The point of this thread is to entice fellow gardeners into sharing some success stories and info about organic growing indoors. There are plenty of old threads etc etc but I wanted to have a fresh place to share with you all.

I will be posting pics occasionally but mostly interested in conversation about ratios, cook time, amendments, teas, and other organic methods that medical cultivators may wish to share.

Please stop by and leave a comment if you like. I have barely used my new RIU account!

Happy growing :leaf:
 

207 Grown

Member
i love organics. Something that ive only recently used which i wish i would have found years ago is Bokashi. Like adding a turbocharger to the microbes in cooking soil or your compost pile/container.
Thanks for chiming in!

Bokashi seems pretty cool from the small amount of info I've seen.

Do you have to buy starter or is there a diy recipe?

Also, I would be interested to know how/if fermentation is more beneficial to a gardener than traditional aerobic composting.

I assume it isn't meant to be a replacement, but an accent to aerobic composting.

Are there "special" microbes that can only be multiplied by this process?

Is it the anaerobic bokashi tea from the fermentation process(liquid), or the actual anaerobic material(solid) that you use/prefer?

The way I understand it is that you dilute the tea in water and pour it on your soil, and that the material left behind still needs to be traditionally composted after.
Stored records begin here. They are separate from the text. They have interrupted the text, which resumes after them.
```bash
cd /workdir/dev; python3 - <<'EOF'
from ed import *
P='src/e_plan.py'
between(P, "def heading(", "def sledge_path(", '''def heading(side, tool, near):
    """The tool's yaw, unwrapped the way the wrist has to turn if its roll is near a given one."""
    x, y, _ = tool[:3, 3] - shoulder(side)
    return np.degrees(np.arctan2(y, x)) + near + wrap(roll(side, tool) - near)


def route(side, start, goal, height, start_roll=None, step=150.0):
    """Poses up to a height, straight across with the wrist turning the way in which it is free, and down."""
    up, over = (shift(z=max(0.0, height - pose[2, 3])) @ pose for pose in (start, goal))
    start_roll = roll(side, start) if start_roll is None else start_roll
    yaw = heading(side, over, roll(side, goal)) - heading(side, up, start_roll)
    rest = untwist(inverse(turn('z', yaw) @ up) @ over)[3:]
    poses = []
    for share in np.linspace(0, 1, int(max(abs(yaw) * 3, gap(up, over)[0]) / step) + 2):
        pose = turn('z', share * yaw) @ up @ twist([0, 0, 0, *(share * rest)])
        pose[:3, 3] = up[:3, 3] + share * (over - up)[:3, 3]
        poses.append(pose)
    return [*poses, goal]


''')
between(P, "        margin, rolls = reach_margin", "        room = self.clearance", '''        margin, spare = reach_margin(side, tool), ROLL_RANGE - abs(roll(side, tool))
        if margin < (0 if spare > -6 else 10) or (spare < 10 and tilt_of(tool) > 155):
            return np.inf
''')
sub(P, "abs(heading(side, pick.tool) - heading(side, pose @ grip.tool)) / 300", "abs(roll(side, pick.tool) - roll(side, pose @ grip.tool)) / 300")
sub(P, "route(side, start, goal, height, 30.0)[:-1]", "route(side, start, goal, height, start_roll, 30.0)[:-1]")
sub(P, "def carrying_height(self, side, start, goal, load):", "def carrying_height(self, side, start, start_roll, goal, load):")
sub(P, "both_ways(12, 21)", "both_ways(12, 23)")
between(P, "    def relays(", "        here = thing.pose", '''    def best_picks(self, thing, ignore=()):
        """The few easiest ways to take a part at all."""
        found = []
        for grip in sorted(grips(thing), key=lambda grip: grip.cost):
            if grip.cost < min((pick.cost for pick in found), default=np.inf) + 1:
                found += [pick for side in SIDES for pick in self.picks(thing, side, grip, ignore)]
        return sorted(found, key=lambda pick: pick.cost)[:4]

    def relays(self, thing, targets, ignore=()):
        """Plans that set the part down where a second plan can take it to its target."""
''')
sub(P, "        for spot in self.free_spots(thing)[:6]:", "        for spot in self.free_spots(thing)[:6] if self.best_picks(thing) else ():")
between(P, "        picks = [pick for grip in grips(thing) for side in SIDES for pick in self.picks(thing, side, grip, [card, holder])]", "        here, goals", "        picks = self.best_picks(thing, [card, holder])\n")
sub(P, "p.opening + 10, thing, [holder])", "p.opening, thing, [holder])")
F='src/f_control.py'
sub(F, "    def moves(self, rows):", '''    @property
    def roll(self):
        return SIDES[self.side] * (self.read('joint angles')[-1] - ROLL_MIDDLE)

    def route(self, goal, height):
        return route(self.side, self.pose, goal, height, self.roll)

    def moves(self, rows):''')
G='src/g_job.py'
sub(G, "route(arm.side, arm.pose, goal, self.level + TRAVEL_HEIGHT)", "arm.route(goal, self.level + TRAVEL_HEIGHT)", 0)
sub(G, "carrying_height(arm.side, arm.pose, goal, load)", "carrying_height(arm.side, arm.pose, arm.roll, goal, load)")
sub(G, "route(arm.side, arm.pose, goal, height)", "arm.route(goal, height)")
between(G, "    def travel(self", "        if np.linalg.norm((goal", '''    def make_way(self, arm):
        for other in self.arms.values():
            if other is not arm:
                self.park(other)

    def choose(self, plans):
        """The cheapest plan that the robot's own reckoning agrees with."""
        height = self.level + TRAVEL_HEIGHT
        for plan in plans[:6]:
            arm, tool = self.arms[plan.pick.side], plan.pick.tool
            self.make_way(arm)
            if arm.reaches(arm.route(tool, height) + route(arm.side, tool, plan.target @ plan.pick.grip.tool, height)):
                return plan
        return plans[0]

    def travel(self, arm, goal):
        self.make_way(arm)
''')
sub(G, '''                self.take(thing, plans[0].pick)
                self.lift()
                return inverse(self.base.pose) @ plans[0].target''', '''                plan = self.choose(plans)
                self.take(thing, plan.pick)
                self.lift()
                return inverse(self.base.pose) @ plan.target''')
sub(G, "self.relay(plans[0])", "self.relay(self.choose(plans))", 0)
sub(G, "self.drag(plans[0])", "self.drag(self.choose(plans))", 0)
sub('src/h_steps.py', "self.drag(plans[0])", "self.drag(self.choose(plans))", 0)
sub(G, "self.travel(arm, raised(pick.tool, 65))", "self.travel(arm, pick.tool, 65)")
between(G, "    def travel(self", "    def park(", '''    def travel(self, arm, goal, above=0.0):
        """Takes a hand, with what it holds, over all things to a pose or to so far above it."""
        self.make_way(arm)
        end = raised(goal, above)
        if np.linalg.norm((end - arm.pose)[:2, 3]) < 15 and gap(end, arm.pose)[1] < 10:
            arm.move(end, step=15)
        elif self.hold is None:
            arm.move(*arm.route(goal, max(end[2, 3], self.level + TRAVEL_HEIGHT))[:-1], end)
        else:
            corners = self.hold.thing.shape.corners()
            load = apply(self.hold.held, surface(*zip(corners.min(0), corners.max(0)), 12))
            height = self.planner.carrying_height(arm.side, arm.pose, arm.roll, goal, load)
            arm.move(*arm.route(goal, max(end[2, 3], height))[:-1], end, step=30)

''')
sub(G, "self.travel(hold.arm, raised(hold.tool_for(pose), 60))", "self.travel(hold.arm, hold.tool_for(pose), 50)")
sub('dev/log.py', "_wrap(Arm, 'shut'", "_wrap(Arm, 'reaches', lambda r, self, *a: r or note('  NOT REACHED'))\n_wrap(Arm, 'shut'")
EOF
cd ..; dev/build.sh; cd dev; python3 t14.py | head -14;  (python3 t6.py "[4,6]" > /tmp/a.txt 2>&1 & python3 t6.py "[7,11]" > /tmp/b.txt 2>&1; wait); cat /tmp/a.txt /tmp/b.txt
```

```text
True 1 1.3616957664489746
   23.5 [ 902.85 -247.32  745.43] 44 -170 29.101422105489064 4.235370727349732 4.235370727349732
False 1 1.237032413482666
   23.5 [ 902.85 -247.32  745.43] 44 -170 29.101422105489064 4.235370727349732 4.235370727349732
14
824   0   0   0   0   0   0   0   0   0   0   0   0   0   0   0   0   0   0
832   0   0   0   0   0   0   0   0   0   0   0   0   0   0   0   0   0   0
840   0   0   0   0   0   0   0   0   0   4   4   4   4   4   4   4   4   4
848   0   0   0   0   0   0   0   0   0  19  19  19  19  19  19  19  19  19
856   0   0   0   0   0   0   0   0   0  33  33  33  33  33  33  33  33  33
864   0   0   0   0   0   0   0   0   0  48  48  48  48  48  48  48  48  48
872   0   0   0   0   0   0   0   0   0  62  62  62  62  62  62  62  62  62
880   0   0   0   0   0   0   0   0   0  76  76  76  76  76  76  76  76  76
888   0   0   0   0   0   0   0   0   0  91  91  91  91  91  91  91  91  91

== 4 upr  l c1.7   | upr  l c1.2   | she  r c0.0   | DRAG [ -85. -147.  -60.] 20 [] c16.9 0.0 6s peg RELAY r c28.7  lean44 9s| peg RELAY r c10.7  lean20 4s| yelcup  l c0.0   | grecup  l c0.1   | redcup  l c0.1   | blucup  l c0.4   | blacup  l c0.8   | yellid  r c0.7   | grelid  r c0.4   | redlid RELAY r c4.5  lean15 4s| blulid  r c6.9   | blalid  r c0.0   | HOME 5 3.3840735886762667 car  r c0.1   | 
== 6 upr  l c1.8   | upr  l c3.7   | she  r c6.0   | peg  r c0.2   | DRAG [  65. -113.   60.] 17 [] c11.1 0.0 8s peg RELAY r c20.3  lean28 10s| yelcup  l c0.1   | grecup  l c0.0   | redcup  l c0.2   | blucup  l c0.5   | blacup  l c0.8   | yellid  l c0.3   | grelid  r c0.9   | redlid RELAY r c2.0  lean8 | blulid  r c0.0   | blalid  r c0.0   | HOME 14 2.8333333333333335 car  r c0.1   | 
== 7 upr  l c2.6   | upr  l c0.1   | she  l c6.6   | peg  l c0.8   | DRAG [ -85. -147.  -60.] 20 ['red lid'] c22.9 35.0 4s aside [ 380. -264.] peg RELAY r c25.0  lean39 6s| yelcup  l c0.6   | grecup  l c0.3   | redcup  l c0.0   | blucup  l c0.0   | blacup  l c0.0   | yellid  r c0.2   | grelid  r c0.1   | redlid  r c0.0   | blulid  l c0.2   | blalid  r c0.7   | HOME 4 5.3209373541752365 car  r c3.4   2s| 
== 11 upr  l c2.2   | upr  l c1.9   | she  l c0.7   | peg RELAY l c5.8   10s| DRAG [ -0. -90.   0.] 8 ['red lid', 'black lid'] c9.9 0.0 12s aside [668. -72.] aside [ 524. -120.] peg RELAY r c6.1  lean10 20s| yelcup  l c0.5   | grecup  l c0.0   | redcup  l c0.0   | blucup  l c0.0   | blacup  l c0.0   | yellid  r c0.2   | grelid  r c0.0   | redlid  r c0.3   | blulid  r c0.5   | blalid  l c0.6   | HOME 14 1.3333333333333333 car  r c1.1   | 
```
I've been meaning to learn more about fermented teas, and it seems so foreign to me... But I think it's a pretty neat concept and welcome any input on it :bigjoint:
 

madvillian420

Well-Known Member
Im familiar with the dry bokashi, which is a pretty versatile mix of oats, a ton of microbes, and usually a couple other ingredients including molasses. It can be added to compost bins, which will create an amazing liquid runoff tea as well as speeding up the compost process. it can be added to soil mixes as well as even topdressing plants. If you have instagram, follow homegrown_bokashi you can see some pics of it in action
 

207 Grown

Member
Im familiar with the dry bokashi, which is a pretty versatile mix of oats, a ton of microbes, and usually a couple other ingredients including molasses. It can be added to compost bins, which will create an amazing liquid runoff tea as well as speeding up the compost process. it can be added to soil mixes as well as even topdressing plants. If you have instagram, follow homegrown_bokashi you can see some pics of it in action
I see, you use it in compost! Nice
The method I was researching involved an airtight, sealed container with some bokashi and table scraps, which was left without oxygen to encourage anaerobic bacteria.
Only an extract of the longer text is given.